[tahoe-dev] Global deduplication of encrypted files
sickness
sickness at tiscali.it
Thu May 5 14:48:54 PDT 2011
On Thu, May 05, 2011 at 02:21:43PM -0700, Kenny Taylor wrote:
> Regarding encrypted file stores and deduplication, SpiderOak published a
> good article on file-level deduplication of encrypted files:
>
> https://spideroak.com/blog/20100827150530-why-spideroak-doesnt-de-duplicate-
> data-across-users-and-why-it-should-worry-you-if-we-did
>
> Wuala seems to use the method SpiderOak cautions against.
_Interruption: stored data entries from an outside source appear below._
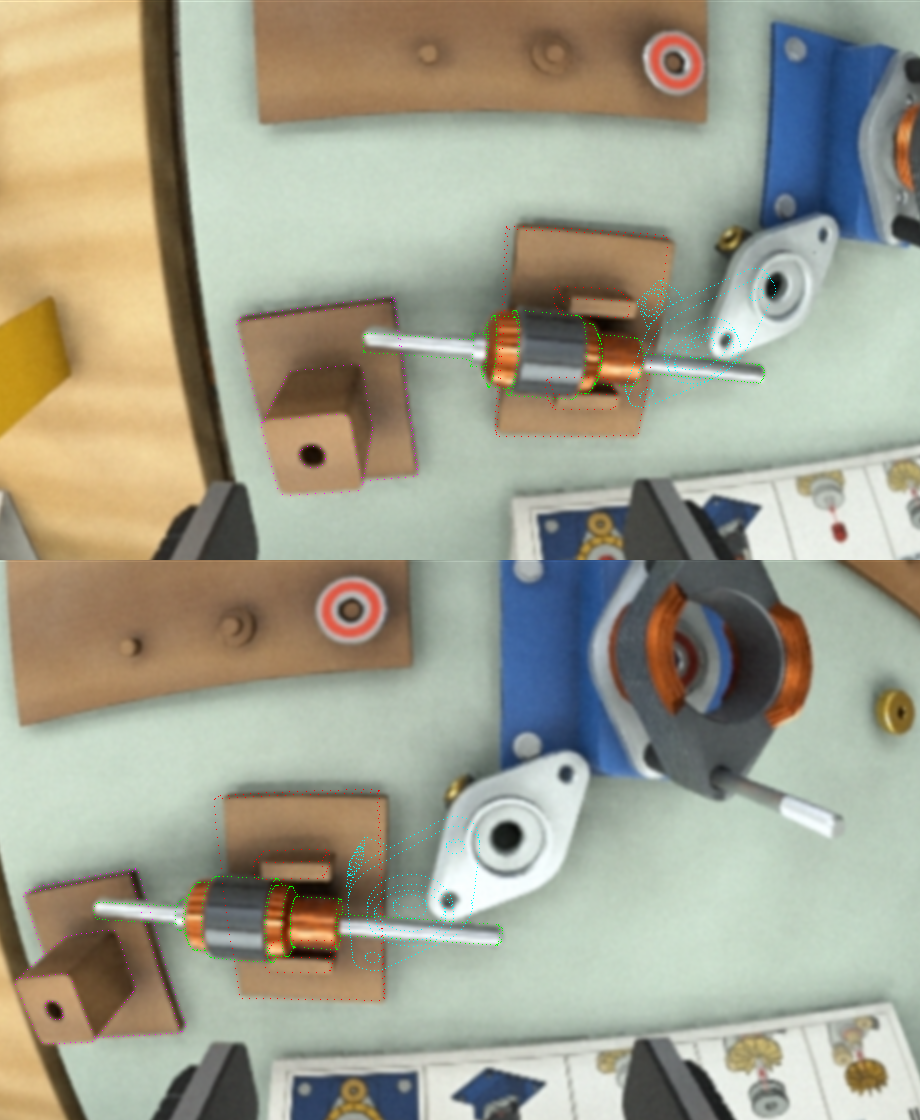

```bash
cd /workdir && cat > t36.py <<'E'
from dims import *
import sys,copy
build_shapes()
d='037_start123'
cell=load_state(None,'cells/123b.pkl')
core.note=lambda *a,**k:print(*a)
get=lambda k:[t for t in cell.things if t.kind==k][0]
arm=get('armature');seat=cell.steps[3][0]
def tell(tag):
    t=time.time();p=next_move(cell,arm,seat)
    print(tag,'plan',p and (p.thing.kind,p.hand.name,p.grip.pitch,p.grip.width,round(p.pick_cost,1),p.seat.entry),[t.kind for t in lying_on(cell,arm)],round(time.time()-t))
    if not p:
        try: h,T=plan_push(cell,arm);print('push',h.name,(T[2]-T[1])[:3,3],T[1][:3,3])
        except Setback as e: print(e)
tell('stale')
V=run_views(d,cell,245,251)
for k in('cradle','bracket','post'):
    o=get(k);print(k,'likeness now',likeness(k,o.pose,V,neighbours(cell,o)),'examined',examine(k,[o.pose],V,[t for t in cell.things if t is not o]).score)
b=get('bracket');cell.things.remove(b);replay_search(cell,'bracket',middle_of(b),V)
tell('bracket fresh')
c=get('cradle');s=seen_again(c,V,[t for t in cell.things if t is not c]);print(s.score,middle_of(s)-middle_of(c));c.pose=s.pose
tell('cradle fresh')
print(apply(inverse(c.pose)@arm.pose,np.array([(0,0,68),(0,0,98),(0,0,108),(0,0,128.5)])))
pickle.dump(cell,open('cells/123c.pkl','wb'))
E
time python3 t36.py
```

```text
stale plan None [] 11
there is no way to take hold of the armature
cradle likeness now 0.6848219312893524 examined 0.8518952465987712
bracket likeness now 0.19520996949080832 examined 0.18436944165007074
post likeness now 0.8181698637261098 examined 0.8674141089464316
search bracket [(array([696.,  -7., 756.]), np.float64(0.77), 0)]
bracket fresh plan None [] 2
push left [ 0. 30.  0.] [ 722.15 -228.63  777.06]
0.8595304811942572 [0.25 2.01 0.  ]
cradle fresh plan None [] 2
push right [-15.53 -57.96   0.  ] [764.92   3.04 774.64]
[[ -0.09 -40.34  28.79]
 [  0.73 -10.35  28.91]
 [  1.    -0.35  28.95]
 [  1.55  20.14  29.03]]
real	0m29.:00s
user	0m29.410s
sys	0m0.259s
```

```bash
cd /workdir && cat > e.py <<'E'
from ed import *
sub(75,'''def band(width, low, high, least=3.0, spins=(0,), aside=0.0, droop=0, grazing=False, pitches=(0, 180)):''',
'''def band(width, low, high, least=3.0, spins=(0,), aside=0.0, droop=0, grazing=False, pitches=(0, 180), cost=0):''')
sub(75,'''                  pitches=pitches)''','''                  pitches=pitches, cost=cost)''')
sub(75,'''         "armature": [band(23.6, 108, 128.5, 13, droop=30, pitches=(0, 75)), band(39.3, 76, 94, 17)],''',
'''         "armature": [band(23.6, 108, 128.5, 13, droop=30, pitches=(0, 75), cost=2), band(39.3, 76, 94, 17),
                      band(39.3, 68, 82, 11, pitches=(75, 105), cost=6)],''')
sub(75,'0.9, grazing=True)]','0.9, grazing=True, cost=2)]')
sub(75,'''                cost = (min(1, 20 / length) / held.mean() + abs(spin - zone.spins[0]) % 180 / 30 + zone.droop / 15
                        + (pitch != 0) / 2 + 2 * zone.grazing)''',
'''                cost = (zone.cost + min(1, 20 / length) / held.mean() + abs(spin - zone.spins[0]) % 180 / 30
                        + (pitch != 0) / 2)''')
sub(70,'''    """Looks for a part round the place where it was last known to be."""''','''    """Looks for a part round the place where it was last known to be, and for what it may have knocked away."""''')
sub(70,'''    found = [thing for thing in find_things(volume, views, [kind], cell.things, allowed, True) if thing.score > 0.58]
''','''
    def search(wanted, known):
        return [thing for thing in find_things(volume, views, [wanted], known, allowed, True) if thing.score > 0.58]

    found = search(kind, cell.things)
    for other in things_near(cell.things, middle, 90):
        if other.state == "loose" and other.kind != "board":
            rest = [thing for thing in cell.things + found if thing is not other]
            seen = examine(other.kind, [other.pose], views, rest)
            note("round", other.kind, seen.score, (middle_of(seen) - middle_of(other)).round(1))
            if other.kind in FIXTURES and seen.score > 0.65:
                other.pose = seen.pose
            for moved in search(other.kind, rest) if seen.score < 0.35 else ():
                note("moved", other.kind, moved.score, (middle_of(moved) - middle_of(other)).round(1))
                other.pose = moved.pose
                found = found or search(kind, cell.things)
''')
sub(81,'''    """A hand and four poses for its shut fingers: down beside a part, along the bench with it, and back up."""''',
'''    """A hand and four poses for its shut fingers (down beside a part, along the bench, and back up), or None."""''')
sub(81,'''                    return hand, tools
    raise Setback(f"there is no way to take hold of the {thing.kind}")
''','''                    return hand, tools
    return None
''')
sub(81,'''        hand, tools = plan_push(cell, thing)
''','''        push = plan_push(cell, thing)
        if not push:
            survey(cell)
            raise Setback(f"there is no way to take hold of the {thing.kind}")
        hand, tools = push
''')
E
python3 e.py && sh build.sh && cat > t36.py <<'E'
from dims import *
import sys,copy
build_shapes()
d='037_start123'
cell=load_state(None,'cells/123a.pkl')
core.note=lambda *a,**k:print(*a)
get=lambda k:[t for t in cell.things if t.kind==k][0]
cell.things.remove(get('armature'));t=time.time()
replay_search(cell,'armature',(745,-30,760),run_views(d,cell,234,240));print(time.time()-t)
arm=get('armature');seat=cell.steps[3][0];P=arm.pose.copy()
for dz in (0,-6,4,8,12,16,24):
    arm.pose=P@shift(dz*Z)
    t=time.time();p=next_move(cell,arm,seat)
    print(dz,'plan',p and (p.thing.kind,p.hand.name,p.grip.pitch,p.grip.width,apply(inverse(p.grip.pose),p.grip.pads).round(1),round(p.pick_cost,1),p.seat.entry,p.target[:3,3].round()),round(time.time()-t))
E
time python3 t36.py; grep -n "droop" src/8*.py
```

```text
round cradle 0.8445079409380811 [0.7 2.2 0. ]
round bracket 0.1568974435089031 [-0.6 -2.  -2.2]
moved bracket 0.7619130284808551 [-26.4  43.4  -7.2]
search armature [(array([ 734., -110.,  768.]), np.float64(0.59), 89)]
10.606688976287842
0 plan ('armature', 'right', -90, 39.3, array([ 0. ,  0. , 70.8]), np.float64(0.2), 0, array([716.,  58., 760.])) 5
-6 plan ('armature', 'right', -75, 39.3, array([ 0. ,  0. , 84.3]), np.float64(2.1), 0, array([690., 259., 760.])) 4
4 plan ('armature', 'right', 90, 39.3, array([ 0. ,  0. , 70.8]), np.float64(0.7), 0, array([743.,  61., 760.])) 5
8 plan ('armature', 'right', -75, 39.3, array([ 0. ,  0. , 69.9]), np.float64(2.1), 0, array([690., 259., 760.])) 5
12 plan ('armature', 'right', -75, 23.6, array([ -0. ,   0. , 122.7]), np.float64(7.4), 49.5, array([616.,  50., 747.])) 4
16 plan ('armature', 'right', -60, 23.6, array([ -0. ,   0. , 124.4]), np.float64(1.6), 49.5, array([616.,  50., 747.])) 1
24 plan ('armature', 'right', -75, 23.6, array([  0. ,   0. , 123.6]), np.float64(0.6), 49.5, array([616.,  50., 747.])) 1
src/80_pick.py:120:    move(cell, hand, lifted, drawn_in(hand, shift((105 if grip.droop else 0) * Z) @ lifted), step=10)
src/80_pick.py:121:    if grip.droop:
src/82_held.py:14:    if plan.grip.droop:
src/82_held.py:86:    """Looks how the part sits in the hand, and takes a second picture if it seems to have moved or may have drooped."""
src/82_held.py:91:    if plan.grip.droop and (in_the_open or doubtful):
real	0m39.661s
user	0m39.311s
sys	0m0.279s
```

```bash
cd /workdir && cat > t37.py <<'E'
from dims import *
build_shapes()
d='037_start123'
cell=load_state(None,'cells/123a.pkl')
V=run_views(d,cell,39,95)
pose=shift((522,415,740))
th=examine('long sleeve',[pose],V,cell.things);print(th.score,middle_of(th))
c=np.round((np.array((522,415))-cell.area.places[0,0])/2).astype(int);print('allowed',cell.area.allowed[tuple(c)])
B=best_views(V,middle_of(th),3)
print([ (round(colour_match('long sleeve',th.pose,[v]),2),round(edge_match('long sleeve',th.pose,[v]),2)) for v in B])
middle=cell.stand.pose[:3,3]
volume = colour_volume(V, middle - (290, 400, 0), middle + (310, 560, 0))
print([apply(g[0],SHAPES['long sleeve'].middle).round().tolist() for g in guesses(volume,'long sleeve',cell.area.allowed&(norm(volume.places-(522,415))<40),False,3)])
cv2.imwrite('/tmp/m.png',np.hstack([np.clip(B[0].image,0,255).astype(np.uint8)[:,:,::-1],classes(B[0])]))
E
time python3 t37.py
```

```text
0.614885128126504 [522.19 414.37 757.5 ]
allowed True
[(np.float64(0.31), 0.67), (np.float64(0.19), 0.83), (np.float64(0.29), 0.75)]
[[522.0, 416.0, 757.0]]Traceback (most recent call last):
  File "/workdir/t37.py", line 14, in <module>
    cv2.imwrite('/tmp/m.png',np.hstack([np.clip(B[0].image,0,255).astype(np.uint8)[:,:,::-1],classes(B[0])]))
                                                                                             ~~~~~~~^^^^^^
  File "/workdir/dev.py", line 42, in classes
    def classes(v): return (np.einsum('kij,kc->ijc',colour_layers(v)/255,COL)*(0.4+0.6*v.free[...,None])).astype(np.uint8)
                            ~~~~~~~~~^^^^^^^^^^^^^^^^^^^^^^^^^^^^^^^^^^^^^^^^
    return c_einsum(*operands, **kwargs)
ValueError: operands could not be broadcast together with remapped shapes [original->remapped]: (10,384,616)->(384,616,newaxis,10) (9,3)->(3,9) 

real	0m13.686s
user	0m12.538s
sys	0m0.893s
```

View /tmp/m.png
When a user
> tries to upload a file, the client app encrypts it, hashes it, and asks the
> network if an encrypted file already exists with the same hash. If so, the
> existing file is linked into the user's account (no upload needed!). It's
> a neat concept, but it has one big disadvantage: the network can see each
> user who is sharing a file with a given hash.
>
> So global file-level deduplication = bad. Not necessarily true for
> block-level dedup. Let's say we break a file into 8kb chunks, encrypt each
> chunk to the user's private key, then push those chunks to the network.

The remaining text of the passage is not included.